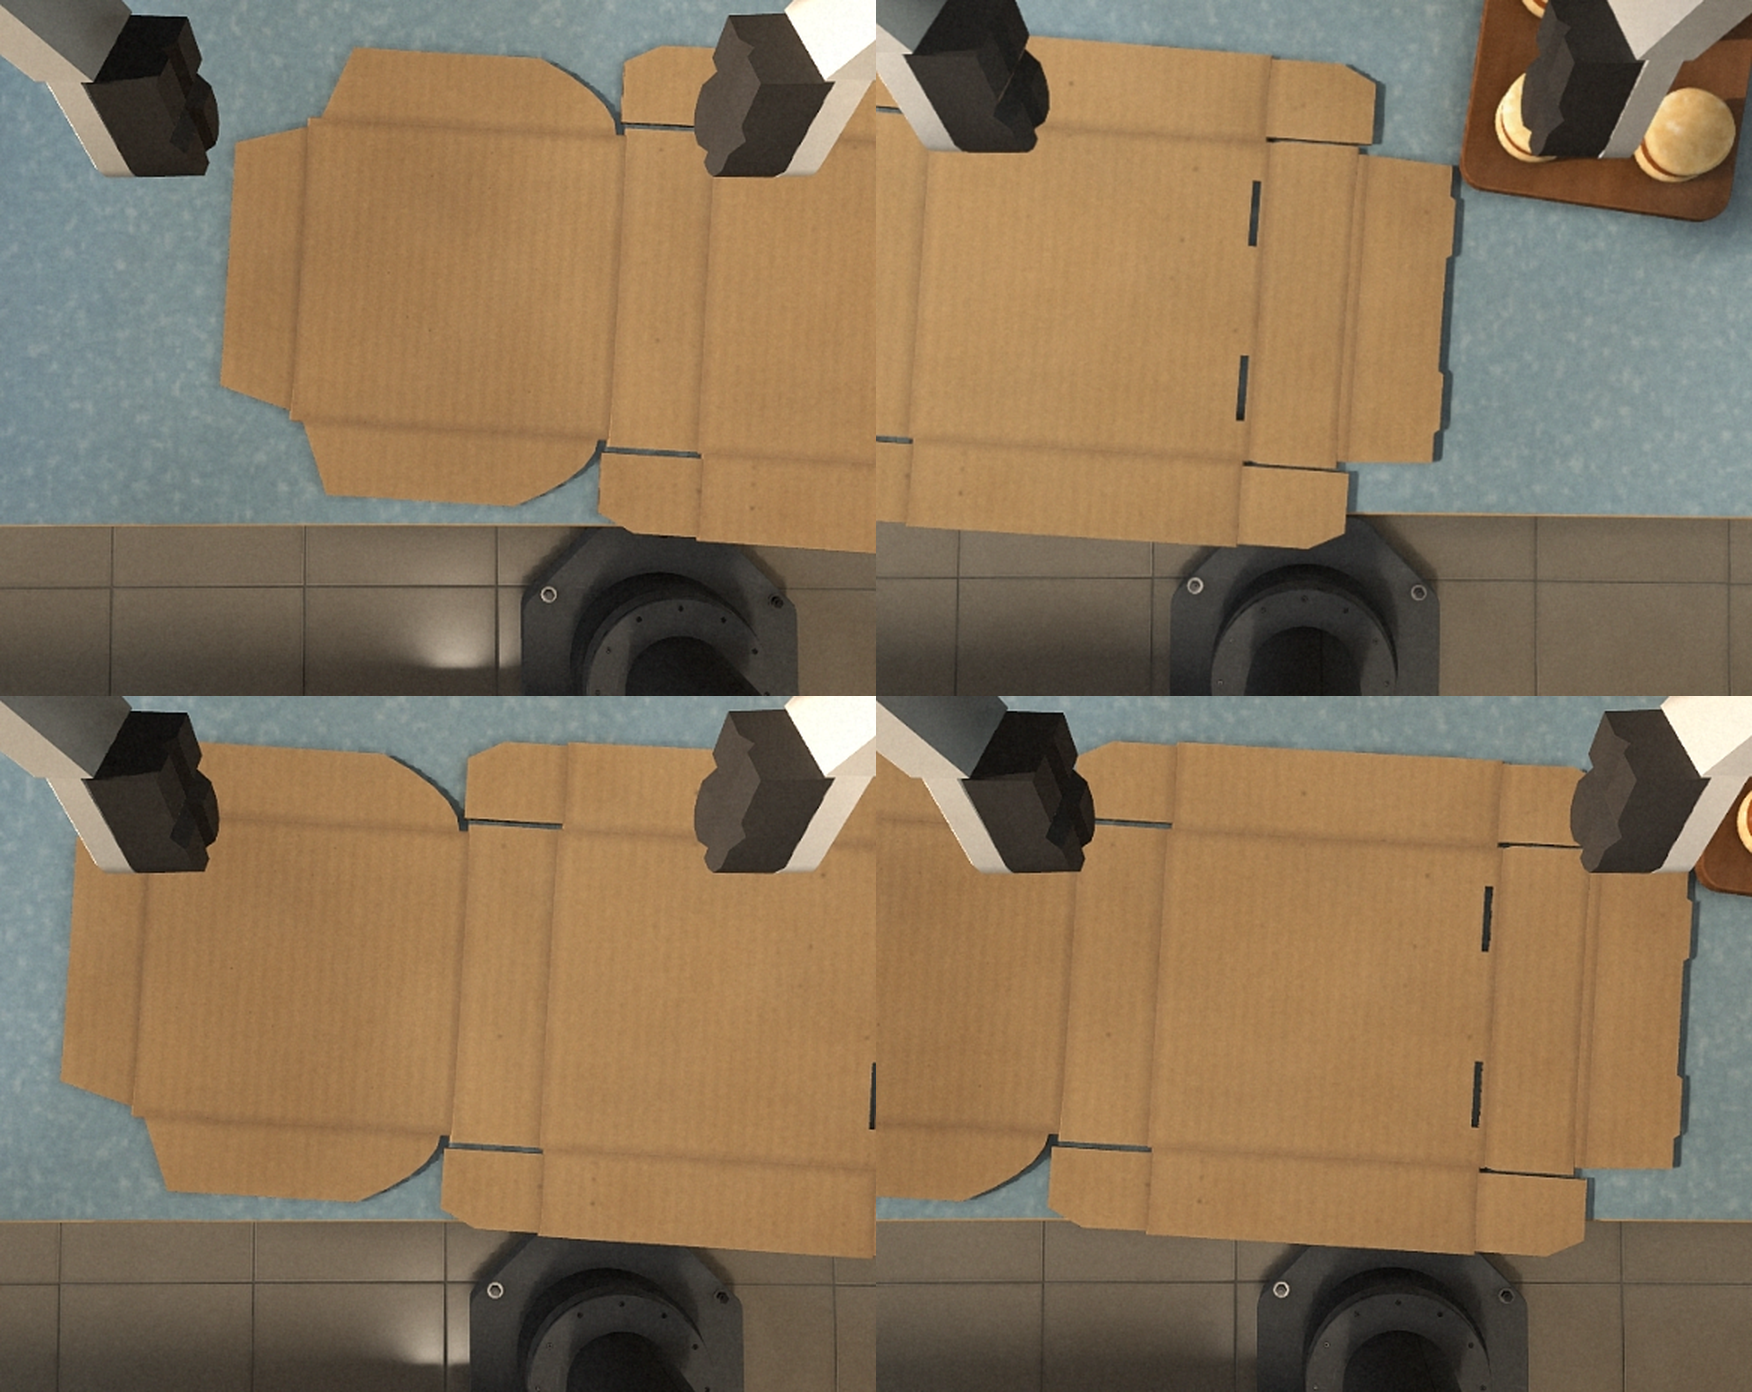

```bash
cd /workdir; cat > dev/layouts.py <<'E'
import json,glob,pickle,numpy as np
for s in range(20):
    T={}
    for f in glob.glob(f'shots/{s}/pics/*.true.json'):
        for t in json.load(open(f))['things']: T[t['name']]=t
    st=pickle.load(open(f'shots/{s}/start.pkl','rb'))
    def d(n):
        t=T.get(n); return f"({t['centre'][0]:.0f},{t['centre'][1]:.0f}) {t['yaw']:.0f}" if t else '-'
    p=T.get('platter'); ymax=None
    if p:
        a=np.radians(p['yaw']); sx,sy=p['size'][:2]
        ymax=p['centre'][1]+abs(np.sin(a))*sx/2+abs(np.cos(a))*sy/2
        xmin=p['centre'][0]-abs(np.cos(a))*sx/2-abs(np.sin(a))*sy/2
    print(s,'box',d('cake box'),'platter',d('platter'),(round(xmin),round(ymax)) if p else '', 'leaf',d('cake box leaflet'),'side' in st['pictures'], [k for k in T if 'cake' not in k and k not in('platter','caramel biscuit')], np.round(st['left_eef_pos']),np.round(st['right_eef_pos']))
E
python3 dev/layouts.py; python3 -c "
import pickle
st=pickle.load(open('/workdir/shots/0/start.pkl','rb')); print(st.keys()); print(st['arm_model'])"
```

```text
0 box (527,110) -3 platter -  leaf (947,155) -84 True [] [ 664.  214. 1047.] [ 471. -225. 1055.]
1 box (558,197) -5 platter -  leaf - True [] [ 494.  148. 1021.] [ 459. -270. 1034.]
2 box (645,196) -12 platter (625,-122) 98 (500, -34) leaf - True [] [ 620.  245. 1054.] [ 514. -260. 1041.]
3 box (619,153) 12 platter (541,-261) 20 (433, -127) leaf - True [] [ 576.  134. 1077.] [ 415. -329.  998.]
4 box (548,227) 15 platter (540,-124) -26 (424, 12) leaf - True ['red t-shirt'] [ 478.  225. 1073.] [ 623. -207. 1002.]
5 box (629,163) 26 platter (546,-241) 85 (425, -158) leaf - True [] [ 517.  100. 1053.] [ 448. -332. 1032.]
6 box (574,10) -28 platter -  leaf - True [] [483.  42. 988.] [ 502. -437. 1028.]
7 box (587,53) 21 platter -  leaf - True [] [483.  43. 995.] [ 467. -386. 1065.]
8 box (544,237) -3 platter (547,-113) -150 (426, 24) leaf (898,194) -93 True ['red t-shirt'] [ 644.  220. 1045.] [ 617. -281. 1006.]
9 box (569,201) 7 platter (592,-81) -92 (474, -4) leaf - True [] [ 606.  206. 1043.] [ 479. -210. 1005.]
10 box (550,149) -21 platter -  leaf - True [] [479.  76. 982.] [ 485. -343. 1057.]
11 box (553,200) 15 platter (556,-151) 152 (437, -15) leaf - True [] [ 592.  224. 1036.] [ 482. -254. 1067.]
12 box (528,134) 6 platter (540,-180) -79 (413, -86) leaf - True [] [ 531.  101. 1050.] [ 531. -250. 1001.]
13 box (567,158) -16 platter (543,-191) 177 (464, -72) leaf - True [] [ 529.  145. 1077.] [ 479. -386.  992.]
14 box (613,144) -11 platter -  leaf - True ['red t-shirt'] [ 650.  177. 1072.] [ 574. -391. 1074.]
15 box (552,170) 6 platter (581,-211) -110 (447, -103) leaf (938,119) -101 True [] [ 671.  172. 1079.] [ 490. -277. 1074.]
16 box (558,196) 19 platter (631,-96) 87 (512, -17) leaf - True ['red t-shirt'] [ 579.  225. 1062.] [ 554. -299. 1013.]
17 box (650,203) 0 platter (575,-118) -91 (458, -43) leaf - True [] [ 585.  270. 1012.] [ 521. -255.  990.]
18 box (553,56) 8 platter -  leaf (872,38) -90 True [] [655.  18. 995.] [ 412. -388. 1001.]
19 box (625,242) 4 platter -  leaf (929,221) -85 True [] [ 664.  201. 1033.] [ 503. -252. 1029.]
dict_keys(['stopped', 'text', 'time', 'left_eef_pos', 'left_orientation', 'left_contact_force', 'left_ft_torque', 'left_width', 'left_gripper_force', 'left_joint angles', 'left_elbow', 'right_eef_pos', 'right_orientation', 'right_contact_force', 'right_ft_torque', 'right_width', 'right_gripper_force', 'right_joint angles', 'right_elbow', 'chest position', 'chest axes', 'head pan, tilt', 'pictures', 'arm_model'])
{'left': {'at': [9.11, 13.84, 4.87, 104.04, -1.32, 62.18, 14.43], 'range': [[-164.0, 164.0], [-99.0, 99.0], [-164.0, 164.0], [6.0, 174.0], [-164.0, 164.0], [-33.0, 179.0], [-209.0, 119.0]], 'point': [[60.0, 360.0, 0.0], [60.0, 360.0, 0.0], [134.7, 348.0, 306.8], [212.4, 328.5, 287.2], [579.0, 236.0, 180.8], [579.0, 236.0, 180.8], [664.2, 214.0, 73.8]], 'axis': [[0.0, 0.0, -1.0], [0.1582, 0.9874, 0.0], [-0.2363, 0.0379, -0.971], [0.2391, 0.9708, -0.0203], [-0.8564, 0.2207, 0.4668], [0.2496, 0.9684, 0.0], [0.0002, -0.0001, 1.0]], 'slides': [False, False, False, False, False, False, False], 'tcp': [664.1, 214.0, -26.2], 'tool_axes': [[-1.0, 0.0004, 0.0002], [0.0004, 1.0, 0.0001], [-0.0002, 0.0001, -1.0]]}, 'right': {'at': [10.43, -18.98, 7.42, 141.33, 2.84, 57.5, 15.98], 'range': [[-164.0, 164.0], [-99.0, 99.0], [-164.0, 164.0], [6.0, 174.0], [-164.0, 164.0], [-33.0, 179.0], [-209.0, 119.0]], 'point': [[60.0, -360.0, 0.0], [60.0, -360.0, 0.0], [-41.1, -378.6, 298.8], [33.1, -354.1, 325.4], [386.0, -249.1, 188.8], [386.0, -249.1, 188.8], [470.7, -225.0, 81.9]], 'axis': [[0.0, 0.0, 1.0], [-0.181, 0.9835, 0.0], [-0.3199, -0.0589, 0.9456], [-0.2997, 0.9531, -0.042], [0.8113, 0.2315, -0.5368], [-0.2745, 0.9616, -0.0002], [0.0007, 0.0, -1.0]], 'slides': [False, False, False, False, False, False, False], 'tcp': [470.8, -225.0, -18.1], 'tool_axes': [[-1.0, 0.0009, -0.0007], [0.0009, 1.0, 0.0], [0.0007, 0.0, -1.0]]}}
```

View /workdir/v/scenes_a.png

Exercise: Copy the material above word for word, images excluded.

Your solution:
```bash
cd /workdir; cat > dev/layouts.py <<'E'
import json,glob,pickle,numpy as np
for s in range(20):
    T={}
    for f in glob.glob(f'shots/{s}/pics/*.true.json'):
        for t in json.load(open(f))['things']: T[t['name']]=t
    st=pickle.load(open(f'shots/{s}/start.pkl','rb'))
    def d(n):
        t=T.get(n); return f"({t['centre'][0]:.0f},{t['centre'][1]:.0f}) {t['yaw']:.0f}" if t else '-'
    p=T.get('platter'); ymax=None
    if p:
        a=np.radians(p['yaw']); sx,sy=p['size'][:2]
        ymax=p['centre'][1]+abs(np.sin(a))*sx/2+abs(np.cos(a))*sy/2
        xmin=p['centre'][0]-abs(np.cos(a))*sx/2-abs(np.sin(a))*sy/2
    print(s,'box',d('cake box'),'platter',d('platter'),(round(xmin),round(ymax)) if p else '', 'leaf',d('cake box leaflet'),'side' in st['pictures'], [k for k in T if 'cake' not in k and k not in('platter','caramel biscuit')], np.round(st['left_eef_pos']),np.round(st['right_eef_pos']))
E
python3 dev/layouts.py; python3 -c "
import pickle
st=pickle.load(open('/workdir/shots/0/start.pkl','rb')); print(st.keys()); print(st['arm_model'])"
```

```text
0 box (527,110) -3 platter -  leaf (947,155) -84 True [] [ 664.  214. 1047.] [ 471. -225. 1055.]
1 box (558,197) -5 platter -  leaf - True [] [ 494.  148. 1021.] [ 459. -270. 1034.]
2 box (645,196) -12 platter (625,-122) 98 (500, -34) leaf - True [] [ 620.  245. 1054.] [ 514. -260. 1041.]
3 box (619,153) 12 platter (541,-261) 20 (433, -127) leaf - True [] [ 576.  134. 1077.] [ 415. -329.  998.]
4 box (548,227) 15 platter (540,-124) -26 (424, 12) leaf - True ['red t-shirt'] [ 478.  225. 1073.] [ 623. -207. 1002.]
5 box (629,163) 26 platter (546,-241) 85 (425, -158) leaf - True [] [ 517.  100. 1053.] [ 448. -332. 1032.]
6 box (574,10) -28 platter -  leaf - True [] [483.  42. 988.] [ 502. -437. 1028.]
7 box (587,53) 21 platter -  leaf - True [] [483.  43. 995.] [ 467. -386. 1065.]
8 box (544,237) -3 platter (547,-113) -150 (426, 24) leaf (898,194) -93 True ['red t-shirt'] [ 644.  220. 1045.] [ 617. -281. 1006.]
9 box (569,201) 7 platter (592,-81) -92 (474, -4) leaf - True [] [ 606.  206. 1043.] [ 479. -210. 1005.]
10 box (550,149) -21 platter -  leaf - True [] [479.  76. 982.] [ 485. -343. 1057.]
11 box (553,200) 15 platter (556,-151) 152 (437, -15) leaf - True [] [ 592.  224. 1036.] [ 482. -254. 1067.]
12 box (528,134) 6 platter (540,-180) -79 (413, -86) leaf - True [] [ 531.  101. 1050.] [ 531. -250. 1001.]
13 box (567,158) -16 platter (543,-191) 177 (464, -72) leaf - True [] [ 529.  145. 1077.] [ 479. -386.  992.]
14 box (613,144) -11 platter -  leaf - True ['red t-shirt'] [ 650.  177. 1072.] [ 574. -391. 1074.]
15 box (552,170) 6 platter (581,-211) -110 (447, -103) leaf (938,119) -101 True [] [ 671.  172. 1079.] [ 490. -277. 1074.]
16 box (558,196) 19 platter (631,-96) 87 (512, -17) leaf - True ['red t-shirt'] [ 579.  225. 1062.] [ 554. -299. 1013.]
17 box (650,203) 0 platter (575,-118) -91 (458, -43) leaf - True [] [ 585.  270. 1012.] [ 521. -255.  990.]
18 box (553,56) 8 platter -  leaf (872,38) -90 True [] [655.  18. 995.] [ 412. -388. 1001.]
19 box (625,242) 4 platter -  leaf (929,221) -85 True [] [ 664.  201. 1033.] [ 503. -252. 1029.]
dict_keys(['stopped', 'text', 'time', 'left_eef_pos', 'left_orientation', 'left_contact_force', 'left_ft_torque', 'left_width', 'left_gripper_force', 'left_joint angles', 'left_elbow', 'right_eef_pos', 'right_orientation', 'right_contact_force', 'right_ft_torque', 'right_width', 'right_gripper_force', 'right_joint angles', 'right_elbow', 'chest position', 'chest axes', 'head pan, tilt', 'pictures', 'arm_model'])
{'left': {'at': [9.11, 13.84, 4.87, 104.04, -1.32, 62.18, 14.43], 'range': [[-164.0, 164.0], [-99.0, 99.0], [-164.0, 164.0], [6.0, 174.0], [-164.0, 164.0], [-33.0, 179.0], [-209.0, 119.0]], 'point': [[60.0, 360.0, 0.0], [60.0, 360.0, 0.0], [134.7, 348.0, 306.8], [212.4, 328.5, 287.2], [579.0, 236.0, 180.8], [579.0, 236.0, 180.8], [664.2, 214.0, 73.8]], 'axis': [[0.0, 0.0, -1.0], [0.1582, 0.9874, 0.0], [-0.2363, 0.0379, -0.971], [0.2391, 0.9708, -0.0203], [-0.8564, 0.2207, 0.4668], [0.2496, 0.9684, 0.0], [0.0002, -0.0001, 1.0]], 'slides': [False, False, False, False, False, False, False], 'tcp': [664.1, 214.0, -26.2], 'tool_axes': [[-1.0, 0.0004, 0.0002], [0.0004, 1.0, 0.0001], [-0.0002, 0.0001, -1.0]]}, 'right': {'at': [10.43, -18.98, 7.42, 141.33, 2.84, 57.5, 15.98], 'range': [[-164.0, 164.0], [-99.0, 99.0], [-164.0, 164.0], [6.0, 174.0], [-164.0, 164.0], [-33.0, 179.0], [-209.0, 119.0]], 'point': [[60.0, -360.0, 0.0], [60.0, -360.0, 0.0], [-41.1, -378.6, 298.8], [33.1, -354.1, 325.4], [386.0, -249.1, 188.8], [386.0, -249.1, 188.8], [470.7, -225.0, 81.9]], 'axis': [[0.0, 0.0, 1.0], [-0.181, 0.9835, 0.0], [-0.3199, -0.0589, 0.9456], [-0.2997, 0.9531, -0.042], [0.8113, 0.2315, -0.5368], [-0.2745, 0.9616, -0.0002], [0.0007, 0.0, -1.0]], 'slides': [False, False, False, False, False, False, False], 'tcp': [470.8, -225.0, -18.1], 'tool_axes': [[-1.0, 0.0009, -0.0007], [0.0009, 1.0, 0.0], [0.0007, 0.0, -1.0]]}}
```

View /workdir/v/scenes_a.png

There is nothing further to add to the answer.